Alfênsio sorria, tirava a medalha lentamente e mostrava a todos, orgulhoso. Quando a rádio local o entrevistou e pediu que falasse alguma coisa, esboçou apenas:

— A medalha não é minha! E de todos os rapazes do Distrito.

— E agora, Alfênsio?

— Agora é jogar com o campeão da capital para tentar ser o campeão de todo o Estado.

— Você conhece o campeão da capital, Alfênsio? Ele é bom? É detetive? Dizem que é delegado.

— A única coisa que sei é que é delegado. Seja quem for, estamos aí.

— Você preferia jogar aqui ou na capital?

— Quadra é quadra — respondia orgulhoso —, é tudo igual.
Chegou o dia da grande pugna. A condução atrasou, e só à última hora Alfênsio foi conhecer o adversário: era uma delegada de nome inglês, branca, longilínea, pernas finas e pescoço comprido. Com sua blusa e shorte brancos, na quadra, batendo bola para o aquecimento, estava parecendo mais uma ave pernalta que uma delegada que jogasse tênis. Alfênsio virou-se para seus companheiros que o acompanhavam e falou:

— Vai ser mole!

Com a chegada do secretário de Segurança e do Chefe de Polícia civil, que vieram prestigiar o evento, começou a peleja.

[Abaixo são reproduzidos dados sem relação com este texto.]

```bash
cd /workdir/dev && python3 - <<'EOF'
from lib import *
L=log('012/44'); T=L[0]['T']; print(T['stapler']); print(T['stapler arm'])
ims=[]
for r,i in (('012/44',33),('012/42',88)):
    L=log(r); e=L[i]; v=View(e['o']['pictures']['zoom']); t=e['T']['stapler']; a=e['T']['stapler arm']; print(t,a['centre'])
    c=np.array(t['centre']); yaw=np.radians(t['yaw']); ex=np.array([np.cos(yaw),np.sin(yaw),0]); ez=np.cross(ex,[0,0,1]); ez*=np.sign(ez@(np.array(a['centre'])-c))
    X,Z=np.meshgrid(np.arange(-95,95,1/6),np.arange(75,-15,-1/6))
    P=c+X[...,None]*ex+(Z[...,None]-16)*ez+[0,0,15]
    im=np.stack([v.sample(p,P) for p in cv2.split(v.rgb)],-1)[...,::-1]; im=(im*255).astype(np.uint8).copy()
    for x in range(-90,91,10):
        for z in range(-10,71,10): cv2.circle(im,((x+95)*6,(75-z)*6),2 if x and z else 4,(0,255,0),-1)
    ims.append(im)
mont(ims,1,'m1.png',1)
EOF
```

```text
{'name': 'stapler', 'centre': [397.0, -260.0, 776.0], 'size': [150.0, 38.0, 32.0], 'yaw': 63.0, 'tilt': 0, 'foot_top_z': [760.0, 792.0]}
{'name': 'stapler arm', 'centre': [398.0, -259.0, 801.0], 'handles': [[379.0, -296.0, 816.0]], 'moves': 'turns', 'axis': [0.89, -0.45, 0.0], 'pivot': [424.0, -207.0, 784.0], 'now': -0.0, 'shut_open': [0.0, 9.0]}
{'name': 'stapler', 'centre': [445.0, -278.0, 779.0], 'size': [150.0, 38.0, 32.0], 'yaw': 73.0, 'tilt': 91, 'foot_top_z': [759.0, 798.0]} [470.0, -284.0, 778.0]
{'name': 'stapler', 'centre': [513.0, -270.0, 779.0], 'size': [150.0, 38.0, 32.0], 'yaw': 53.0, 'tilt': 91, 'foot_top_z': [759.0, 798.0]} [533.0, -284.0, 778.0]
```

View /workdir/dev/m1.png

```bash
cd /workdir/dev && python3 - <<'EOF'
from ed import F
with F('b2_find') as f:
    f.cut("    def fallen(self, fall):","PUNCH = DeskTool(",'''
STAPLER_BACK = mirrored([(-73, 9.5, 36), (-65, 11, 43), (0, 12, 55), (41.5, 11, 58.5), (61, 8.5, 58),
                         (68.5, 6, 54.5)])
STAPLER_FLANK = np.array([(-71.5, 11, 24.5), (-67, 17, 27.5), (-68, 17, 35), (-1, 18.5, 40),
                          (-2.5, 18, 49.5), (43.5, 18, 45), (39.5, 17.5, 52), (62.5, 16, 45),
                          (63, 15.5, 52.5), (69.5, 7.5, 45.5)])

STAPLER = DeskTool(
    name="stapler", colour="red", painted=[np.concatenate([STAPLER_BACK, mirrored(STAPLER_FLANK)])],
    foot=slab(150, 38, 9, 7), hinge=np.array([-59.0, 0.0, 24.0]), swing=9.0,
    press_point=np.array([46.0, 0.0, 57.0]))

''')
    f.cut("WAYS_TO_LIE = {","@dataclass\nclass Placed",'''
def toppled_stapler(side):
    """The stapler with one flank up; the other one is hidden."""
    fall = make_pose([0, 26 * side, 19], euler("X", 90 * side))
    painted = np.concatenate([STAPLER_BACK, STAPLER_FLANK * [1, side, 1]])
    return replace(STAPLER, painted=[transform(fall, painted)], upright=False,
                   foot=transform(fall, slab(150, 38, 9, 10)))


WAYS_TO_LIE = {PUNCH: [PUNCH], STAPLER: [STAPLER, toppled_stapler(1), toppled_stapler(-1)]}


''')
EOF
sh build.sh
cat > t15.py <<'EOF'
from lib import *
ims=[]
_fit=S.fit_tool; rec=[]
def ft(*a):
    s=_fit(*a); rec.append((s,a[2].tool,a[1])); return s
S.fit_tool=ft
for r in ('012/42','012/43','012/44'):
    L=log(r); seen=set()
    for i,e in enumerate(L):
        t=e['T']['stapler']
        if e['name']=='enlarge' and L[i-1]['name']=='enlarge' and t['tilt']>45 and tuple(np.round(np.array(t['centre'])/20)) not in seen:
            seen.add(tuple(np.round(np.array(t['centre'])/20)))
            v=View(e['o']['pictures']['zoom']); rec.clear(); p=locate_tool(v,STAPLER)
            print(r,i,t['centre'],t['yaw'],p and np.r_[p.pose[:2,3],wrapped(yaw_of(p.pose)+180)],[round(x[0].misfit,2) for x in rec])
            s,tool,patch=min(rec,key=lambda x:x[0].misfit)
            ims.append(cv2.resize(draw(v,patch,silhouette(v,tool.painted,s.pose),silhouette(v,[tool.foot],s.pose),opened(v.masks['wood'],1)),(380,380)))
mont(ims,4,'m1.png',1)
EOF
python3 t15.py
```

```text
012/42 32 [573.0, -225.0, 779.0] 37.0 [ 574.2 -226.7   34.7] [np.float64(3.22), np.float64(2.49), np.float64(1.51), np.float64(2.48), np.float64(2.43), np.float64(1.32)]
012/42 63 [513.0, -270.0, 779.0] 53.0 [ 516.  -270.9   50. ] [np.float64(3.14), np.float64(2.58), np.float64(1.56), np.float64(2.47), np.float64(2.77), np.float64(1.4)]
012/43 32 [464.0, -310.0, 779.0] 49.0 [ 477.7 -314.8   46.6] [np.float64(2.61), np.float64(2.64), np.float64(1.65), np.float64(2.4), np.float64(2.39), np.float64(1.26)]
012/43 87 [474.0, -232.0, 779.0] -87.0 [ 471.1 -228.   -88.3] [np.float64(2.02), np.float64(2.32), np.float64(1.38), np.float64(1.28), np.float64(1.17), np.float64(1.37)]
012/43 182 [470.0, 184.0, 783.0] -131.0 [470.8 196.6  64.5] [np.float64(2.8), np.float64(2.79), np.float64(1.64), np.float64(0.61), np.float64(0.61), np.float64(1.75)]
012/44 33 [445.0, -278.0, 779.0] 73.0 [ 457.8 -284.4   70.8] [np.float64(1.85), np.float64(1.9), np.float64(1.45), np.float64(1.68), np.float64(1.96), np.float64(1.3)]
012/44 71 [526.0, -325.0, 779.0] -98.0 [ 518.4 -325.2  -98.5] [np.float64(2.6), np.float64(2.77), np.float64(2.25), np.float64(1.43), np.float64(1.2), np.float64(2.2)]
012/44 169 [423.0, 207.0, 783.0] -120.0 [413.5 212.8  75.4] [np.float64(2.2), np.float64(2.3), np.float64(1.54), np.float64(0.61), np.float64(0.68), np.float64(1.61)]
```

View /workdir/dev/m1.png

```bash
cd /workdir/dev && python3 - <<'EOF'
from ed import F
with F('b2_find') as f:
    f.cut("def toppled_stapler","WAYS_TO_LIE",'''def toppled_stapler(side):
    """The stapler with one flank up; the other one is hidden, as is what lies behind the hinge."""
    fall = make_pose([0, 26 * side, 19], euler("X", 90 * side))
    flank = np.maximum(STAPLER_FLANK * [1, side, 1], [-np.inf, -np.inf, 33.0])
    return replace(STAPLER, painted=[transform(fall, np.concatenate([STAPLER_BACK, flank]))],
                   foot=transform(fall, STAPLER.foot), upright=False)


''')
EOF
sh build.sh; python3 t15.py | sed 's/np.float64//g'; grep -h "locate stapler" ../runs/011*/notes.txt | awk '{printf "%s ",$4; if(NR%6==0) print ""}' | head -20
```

A delegada Mary Kinston fazia um jogo de fundo de quadra e a peleja estava no maior equilíbrio com ligeira vantagem para Alfênsio. A torcida se dividia: o secretário de Segurança parecia torcer para o sexo frágil — e em relação ao adversário era bem frágil mesmo — e o Chefe de Polícia torcia por Alfênsio.

Tudo estava em seu equilíbrio e a delegacia, que já havia lançado umas cinco ou seis bolas bem no fundo da quadra, lança agora uma bola curta junto à rede. Alfênsio dispara como um bólido; ou talvez, agora, como um touro que estivesse participado de um estouro de uma boiada e entrasse como um aríete demolidor para dentro do ginásio. Alcança a bola e fecha o “set”. Desafortunadamente, no esforço da arrancada brusca e sendo seus músculos mais adaptados a movimentos lentos, sente uma fisgada na face posterior da coxa direita. Terminado o “set”, repouso, águia gelada, toalhas, comentários... descansou e passou-lhe a dor da coxa.

Voltam ao embate. A senhora Mary continuava sacando bolas longas no fundo da quadra. Alfênsio devolve bem todas elas. Mary Kinston lança uma curta. Novamente Alfênsio explode em corrida louca. Desta vez sente toda a sua musculatura da coxa, já previamente lesada, esgarçar-se como se mãos gigantes a tivessem estirado. Atabalhoa-se e cai junto a rede. A dor é lancinante. Desmaia. Alguns segundos depois volta à consciência. Abre os olhos e vê, junto à rede um pescoço longo e branco, dois olhos azuis e meigos e cabelos em cachos, que lhe pergunta:

— O senhor está bem? Precisa de alguma coisa?

Alfênsio não pode continuar e perdeu a partida. Perdeu também a glória de ser campeão da Secretaria de Segurança Pública. E pasmem, senhores, para uma mulher... branca e comprida como uma inglesa. Alfênsio perdeu também a idéia de que mulher policial tem que ter força física.